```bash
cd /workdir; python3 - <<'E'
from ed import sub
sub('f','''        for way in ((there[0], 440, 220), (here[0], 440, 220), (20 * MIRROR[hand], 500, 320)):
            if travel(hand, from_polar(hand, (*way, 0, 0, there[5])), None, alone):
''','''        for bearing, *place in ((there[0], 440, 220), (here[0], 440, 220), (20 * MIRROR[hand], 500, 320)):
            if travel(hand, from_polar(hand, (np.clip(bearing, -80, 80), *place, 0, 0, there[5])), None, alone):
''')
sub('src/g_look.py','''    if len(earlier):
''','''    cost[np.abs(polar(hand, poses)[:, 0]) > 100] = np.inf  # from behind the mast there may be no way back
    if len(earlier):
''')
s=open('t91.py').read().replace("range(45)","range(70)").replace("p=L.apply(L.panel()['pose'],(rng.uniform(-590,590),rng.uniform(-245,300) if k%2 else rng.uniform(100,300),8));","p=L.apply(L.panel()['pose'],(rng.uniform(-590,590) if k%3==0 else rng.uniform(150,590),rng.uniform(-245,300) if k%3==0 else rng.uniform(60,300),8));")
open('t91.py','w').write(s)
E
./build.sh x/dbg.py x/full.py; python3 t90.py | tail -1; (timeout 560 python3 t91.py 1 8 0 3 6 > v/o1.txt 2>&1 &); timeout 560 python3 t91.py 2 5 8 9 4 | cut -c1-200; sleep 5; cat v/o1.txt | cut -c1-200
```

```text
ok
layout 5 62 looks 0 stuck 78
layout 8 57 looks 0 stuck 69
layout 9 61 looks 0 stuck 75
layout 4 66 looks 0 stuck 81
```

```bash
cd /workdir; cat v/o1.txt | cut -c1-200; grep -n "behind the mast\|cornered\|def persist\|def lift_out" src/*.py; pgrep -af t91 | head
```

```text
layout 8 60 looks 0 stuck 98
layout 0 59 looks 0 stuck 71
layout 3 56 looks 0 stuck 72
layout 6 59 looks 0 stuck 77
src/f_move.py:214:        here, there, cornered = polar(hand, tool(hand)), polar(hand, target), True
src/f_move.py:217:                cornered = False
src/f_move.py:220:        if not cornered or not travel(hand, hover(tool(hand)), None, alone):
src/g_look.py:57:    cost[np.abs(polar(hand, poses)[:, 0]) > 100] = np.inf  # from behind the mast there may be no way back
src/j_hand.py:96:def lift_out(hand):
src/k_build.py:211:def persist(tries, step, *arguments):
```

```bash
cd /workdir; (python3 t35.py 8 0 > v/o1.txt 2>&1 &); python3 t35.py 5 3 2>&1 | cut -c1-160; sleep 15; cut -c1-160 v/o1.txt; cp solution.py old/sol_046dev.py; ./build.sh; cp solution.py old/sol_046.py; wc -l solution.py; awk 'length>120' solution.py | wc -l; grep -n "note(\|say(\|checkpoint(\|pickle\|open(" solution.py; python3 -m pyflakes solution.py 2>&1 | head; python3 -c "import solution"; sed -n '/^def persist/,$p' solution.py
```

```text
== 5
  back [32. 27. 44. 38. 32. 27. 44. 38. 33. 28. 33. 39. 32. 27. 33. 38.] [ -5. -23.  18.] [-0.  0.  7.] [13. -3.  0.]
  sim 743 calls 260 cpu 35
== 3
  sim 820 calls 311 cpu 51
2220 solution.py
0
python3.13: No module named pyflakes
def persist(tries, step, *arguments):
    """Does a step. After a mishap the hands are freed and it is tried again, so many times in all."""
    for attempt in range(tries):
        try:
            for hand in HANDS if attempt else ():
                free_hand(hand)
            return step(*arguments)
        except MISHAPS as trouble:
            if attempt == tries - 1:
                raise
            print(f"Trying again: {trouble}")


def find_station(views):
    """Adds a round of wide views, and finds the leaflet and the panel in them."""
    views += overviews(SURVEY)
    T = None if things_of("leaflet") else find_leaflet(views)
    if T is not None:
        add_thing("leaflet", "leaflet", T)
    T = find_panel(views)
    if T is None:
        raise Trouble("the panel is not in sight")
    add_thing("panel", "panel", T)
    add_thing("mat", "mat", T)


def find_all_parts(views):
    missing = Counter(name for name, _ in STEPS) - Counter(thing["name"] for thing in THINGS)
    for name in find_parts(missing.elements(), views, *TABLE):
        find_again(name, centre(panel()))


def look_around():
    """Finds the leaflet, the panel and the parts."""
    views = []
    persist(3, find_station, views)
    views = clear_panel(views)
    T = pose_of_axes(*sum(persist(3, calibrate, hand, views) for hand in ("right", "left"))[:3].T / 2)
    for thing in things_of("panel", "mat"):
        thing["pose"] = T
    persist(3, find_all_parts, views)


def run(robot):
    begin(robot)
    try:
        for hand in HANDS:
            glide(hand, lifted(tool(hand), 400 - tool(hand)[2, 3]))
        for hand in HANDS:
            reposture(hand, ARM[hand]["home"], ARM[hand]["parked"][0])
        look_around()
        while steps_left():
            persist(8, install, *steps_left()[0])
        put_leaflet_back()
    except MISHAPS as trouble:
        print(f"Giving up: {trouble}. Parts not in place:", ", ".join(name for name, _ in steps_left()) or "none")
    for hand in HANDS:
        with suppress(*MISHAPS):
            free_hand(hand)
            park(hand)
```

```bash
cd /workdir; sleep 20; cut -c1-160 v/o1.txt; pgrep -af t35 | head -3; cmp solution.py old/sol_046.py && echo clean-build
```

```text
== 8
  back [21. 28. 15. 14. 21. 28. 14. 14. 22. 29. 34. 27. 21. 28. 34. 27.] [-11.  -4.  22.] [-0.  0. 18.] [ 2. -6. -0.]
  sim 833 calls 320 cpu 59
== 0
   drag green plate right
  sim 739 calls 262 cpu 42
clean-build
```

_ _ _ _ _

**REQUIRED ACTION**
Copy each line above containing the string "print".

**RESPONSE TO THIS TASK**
            print(f"Trying again: {trouble}")
        print(f"Giving up: {trouble}. Parts not in place:", ", ".join(name for name, _ in steps_left()) or "none")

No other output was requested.